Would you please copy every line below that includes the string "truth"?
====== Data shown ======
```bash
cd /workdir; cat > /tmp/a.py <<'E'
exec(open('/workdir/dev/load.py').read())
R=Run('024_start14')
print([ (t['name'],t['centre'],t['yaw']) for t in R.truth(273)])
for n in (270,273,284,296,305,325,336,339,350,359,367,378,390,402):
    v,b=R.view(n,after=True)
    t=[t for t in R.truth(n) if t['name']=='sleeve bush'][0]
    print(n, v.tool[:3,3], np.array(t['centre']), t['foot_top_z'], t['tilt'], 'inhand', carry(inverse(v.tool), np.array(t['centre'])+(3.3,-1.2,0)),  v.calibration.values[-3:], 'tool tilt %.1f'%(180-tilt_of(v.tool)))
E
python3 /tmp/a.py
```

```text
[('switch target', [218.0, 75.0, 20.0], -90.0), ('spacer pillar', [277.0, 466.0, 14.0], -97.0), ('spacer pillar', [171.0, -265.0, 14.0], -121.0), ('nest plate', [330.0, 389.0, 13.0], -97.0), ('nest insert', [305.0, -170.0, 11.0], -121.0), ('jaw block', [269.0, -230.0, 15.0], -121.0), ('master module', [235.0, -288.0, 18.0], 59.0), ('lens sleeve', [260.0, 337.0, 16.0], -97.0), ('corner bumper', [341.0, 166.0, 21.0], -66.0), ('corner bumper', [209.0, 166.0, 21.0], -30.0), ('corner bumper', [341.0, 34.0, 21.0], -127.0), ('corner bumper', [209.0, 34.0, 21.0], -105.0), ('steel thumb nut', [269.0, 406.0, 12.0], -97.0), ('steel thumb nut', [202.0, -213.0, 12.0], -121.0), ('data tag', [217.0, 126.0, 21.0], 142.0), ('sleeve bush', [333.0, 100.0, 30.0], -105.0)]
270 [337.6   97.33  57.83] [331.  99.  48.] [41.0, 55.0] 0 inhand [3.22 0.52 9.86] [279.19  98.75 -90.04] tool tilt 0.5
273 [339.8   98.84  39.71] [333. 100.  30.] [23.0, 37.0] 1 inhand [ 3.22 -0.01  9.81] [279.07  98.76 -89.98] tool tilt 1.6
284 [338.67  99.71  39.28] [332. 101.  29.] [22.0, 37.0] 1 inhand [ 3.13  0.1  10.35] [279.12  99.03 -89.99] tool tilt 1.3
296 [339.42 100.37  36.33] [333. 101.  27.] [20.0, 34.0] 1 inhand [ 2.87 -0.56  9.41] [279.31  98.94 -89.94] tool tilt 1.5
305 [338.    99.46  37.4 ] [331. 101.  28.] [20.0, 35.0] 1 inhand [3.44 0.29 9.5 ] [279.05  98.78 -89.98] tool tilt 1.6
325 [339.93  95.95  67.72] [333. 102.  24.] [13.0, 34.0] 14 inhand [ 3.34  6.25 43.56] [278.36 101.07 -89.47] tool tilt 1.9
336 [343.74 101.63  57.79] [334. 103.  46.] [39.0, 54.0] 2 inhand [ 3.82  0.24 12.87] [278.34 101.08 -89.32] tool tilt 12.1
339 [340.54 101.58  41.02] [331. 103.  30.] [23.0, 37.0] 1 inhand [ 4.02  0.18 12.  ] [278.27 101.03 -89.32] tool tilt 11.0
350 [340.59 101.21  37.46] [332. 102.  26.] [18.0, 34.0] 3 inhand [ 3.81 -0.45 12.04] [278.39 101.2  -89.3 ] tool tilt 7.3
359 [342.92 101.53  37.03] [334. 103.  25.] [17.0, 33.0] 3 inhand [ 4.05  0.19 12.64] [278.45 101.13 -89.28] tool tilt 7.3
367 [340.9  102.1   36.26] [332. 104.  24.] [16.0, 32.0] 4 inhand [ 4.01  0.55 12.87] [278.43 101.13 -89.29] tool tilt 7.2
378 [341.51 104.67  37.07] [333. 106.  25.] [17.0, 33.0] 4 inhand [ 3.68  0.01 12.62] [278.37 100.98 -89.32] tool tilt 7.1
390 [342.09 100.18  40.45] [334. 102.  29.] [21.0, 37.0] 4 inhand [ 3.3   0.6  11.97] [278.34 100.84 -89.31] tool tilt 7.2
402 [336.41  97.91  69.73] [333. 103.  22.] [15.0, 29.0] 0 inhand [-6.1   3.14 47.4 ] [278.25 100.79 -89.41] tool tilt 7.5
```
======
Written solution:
print([ (t['name'],t['centre'],t['yaw']) for t in R.truth(273)])
    t=[t for t in R.truth(n) if t['name']=='sleeve bush'][0]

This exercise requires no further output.